We’re spending the day at the alma mater, talking alongside some of the luminaries in the field (lawprofs Thomas Mitchell, Henry Smith, John Inafranca, Thomas Merrill, and Pamela Sameulson, among others) about our favorite topics: dirt law and property rights. This is the “Future of Property Rights” Conference that we mentioned not long ago at the University of Hawaii Law School.

Professor Mitchell started us off with the keynote address, which focused on his work in the “heirs property” field. We saw his emphasis as being on how property rights protect not only the rich and the powerful, but are also important to those on the other end of the economic spectrum. Property rights are civil rights. His work dramatically demonstrates this sense. It was an enlivening and inspirational way to get the conference underway.

We spoke on the first panel along with our PLF colleague Jim Burling and sometimes opposing counsel (but also a friend), Brad Saito (Deputy Corporation Counsel, City & County of Honolulu). (And what appears to be a massive microphone — very Hitchcockian.)
The topic was regulatory takings. Jim walked us through the key issues, including public use in eminent domain, Penn Central, rent control, the upcoming Pung arguments, and access to federal courts for property claims. Brad provided the alternative (government/public) viewpoint.

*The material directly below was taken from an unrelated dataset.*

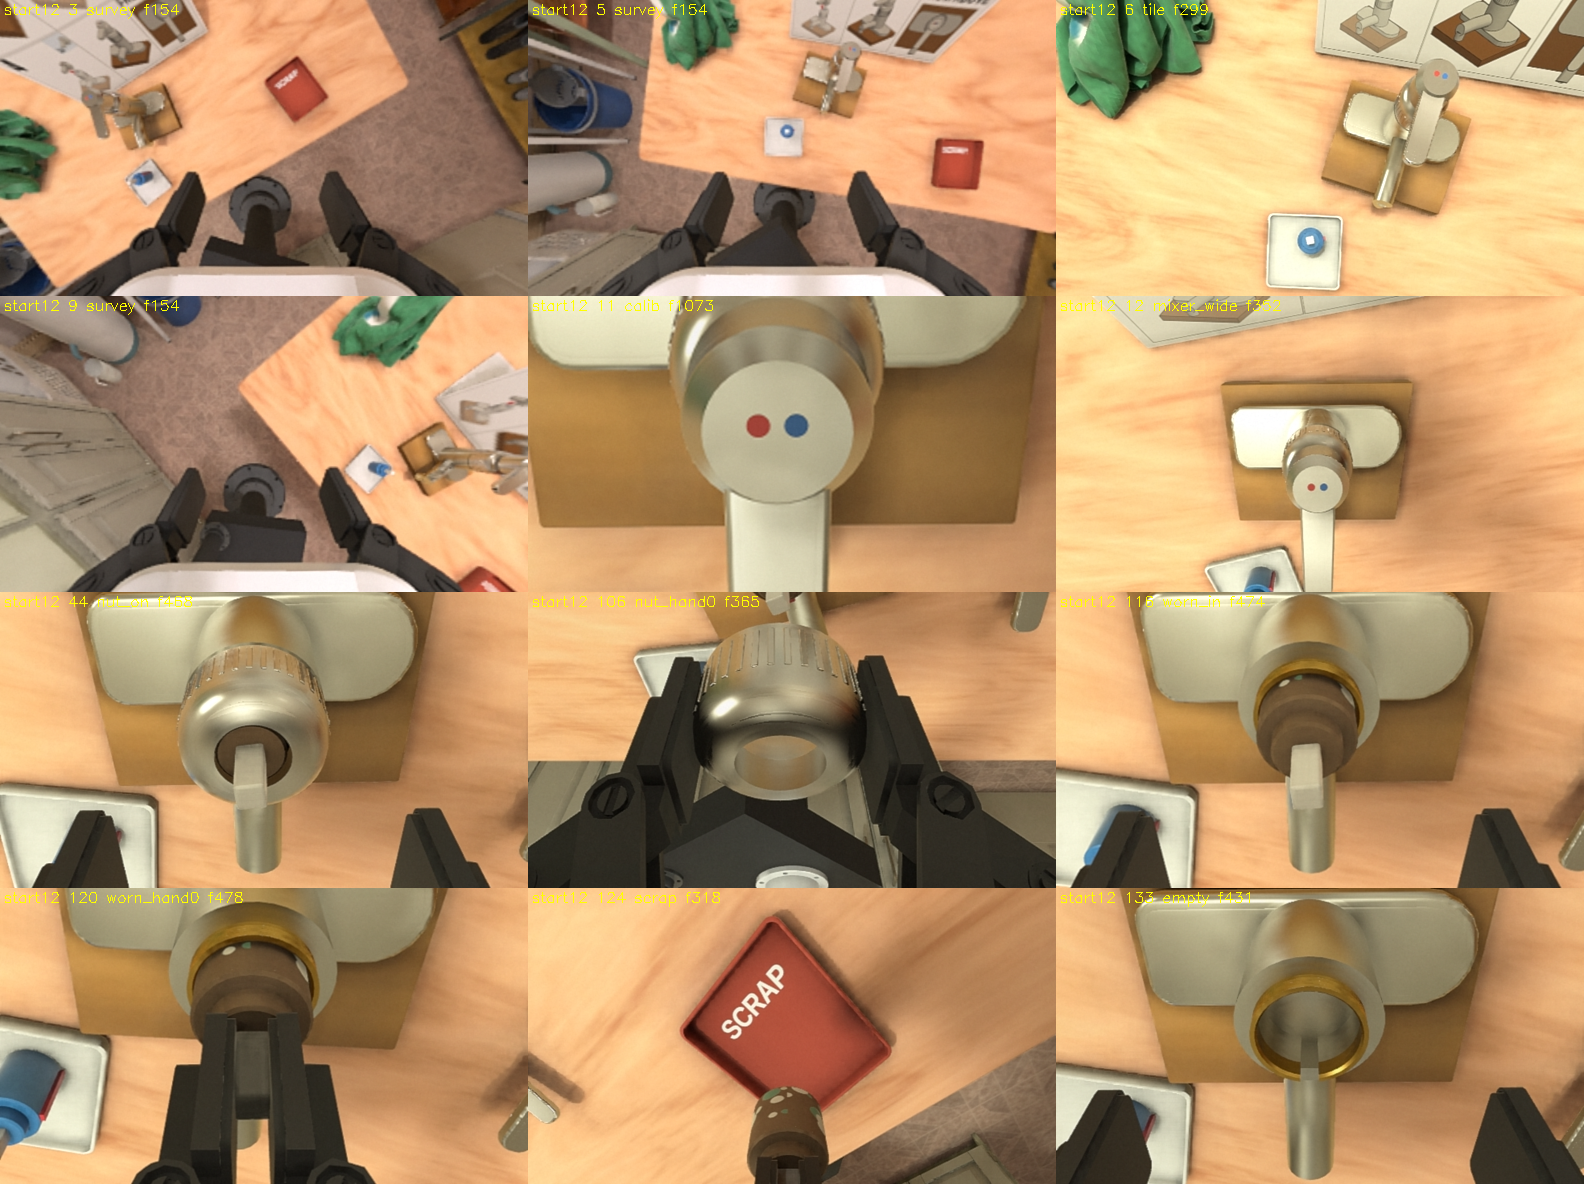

We spoke about where we think property law, and property rights are heading (after all, the title of the Conference is “The Future of Property”). Here’s a summary of our remarks:
The future of property is bright. Unfortunately, it sometimes gets treated as a hidebound, archaic topic by our nation’s law schools. But property, property law, and property rights law, retain vital importance. If there’s a definition of property, its how we define our relation with the world – a relationship not based on duty (tort), or agreement or reliance (contract), but on either use or exclusion, depending on your preferred theory.
And before we can look forward to property’s future, we need to look back. Maybe not as far back as the Supreme Court seems to do a lot these days with its frequent citations to Magna Carta, Blackstone, and Grotius. But at least to the past century. For it was 100 years ago that the two main threads in constitutional property challenges emerged: Euclid establishing the notion that the rational basis standard meant that the Court was relegating the task of keeping government from acting arbitrarily and capriciously to political processes, while Pennsylvania Coal established the limiting principle that if government action “goes too far” into private property rights, it will be treated as a de facto taking.
Because the Court has not been willing to scale back the rational basis test, or revisit liberty as a fundamental right, the regulatory takings limitation remains the most significant judicial bulwark protecting individual autonomy.
On that topic, I see three big issues in property law and property rights that we should continue to watch for.
Judges or juries. Who makes the call? Will the Court continue to allow the judicial branch to gatekeep private property issues, or will it allow the most populist form of democracy (the civil jury) to determine when justice and fairness require that public benefits be paid for by the public as a whole? We note that the Hawaii Supreme Court recently held that the presumption is that just compensation is determined by juries, and not subject to judicial gatekeeping.
Access to courts. In a similar vein, what is the role of the federal courts in protecting the federal constitutional right of private property? The federal courthouse door was cracked back open again by Knick, and while that case is rightly celebrated for doing so, there’s a lot of work left to do. A very good example of this is a decision from the U.S. District Court for the District of Hawaii holding that the immediate possession procedures in the Hawaii eminent domain code are Erie procedural, and thus not applicable in an eminent domain case removed to federal court.
Second Founding Property. Finally, the third issue to watch is not so much a doctrinal question, but more a policy or vibe thing. Property rights are, as Professor Mitchell reminds us, are civil rights. The originalist approach to private property has focused almost exclusively on the meaning of private property at time of adoption of the Constitution and Fifth Amendment. But equally important is the Fourteenth Amendment’s vision of property under the Due Process Clause, and the importance of private property at incorporation. After all, there’s little question that the first priority of emancipated persons after the Civil War was family reunification, but a close second was the acquisition of private property, for property was viewed as the bulwark against oppression. We should be reminding ourselves that property rights are central to our vision of individual autonomy and freedom.

Professor Inafranca delivered the keynote on the housing panel. His bottom line: optimistic. (We agree.) This photo also reflects the great turnout (both in-person and online).

Professor Smith, updating us on the American Law Institute’s Restatement of Property project, which he leads.

Professor Merrill, speaking on coastal zone property, background principles of state property law (and the Lucas decision) and Stop the Beach Renourishment. And the Hawaii Supreme Court’s infamous Kauai Springs case.
As we noted in the preview post, the Conference is not only serving as a great discussion of dirt law, but also a very good excuse to be in Honolulu mid-winter. We were in a dramatically different climate just a short time ago, so the gentle, fragrant breezes that the University of Hawaii at Manoa is known for have been a welcome thaw. And it was good to see a New York colleague whom we last saw in frozen Savannah, who took us up on the suggestion and joined us.